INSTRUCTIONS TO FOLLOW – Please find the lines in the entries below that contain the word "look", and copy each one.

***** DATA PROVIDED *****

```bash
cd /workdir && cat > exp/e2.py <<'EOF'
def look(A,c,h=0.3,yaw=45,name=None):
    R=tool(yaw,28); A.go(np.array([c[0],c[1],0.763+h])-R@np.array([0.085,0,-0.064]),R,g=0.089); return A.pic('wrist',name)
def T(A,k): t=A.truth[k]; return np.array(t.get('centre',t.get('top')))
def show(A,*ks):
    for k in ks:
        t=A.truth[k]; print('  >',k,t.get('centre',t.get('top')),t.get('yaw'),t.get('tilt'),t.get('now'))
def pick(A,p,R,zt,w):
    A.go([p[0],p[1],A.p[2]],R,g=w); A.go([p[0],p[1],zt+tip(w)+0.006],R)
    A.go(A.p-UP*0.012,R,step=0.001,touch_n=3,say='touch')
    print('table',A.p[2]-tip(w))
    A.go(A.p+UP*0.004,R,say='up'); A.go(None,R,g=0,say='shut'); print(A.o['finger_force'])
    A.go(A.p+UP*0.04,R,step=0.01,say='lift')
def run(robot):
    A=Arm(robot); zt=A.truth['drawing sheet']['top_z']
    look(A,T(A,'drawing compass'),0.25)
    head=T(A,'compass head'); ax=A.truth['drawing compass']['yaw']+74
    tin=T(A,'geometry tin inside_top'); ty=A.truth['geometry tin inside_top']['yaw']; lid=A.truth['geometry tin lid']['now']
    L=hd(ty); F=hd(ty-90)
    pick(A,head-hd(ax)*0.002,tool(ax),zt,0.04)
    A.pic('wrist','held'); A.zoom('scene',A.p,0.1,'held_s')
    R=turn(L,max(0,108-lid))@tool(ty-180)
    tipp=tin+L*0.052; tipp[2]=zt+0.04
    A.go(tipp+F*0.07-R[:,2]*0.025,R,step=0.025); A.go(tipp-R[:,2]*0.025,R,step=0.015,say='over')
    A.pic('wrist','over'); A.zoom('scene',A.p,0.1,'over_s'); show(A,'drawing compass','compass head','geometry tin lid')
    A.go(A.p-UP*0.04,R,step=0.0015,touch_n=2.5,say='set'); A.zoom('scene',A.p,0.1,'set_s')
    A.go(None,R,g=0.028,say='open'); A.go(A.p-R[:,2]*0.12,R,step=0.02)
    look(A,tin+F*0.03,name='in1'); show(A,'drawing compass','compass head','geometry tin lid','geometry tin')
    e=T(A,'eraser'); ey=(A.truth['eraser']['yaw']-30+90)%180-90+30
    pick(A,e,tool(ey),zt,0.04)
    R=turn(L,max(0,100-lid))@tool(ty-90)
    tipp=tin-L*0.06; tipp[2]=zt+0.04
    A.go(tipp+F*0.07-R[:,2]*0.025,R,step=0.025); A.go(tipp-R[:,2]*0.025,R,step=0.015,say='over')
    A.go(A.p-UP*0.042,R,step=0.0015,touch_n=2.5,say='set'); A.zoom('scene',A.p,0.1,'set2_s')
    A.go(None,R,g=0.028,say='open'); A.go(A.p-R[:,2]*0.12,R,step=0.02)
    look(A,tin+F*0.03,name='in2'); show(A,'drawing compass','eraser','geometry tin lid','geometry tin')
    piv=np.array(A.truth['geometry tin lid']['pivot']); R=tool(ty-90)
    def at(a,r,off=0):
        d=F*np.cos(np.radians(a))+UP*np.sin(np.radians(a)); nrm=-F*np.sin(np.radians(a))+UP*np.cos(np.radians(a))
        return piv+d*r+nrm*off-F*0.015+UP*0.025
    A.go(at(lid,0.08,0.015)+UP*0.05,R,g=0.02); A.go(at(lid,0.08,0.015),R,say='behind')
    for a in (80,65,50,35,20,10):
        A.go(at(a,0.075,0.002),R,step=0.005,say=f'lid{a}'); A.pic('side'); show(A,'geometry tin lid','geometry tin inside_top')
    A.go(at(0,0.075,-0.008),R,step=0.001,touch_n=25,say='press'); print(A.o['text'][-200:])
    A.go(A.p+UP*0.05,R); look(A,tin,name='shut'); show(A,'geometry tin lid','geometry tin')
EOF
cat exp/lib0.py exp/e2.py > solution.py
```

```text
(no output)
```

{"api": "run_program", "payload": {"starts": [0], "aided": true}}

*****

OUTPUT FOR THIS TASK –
def look(A,c,h=0.3,yaw=45,name=None):
    look(A,T(A,'drawing compass'),0.25)
    look(A,tin+F*0.03,name='in1'); show(A,'drawing compass','compass head','geometry tin lid','geometry tin')
    look(A,tin+F*0.03,name='in2'); show(A,'drawing compass','eraser','geometry tin lid','geometry tin')
    A.go(A.p+UP*0.05,R); look(A,tin,name='shut'); show(A,'geometry tin lid','geometry tin')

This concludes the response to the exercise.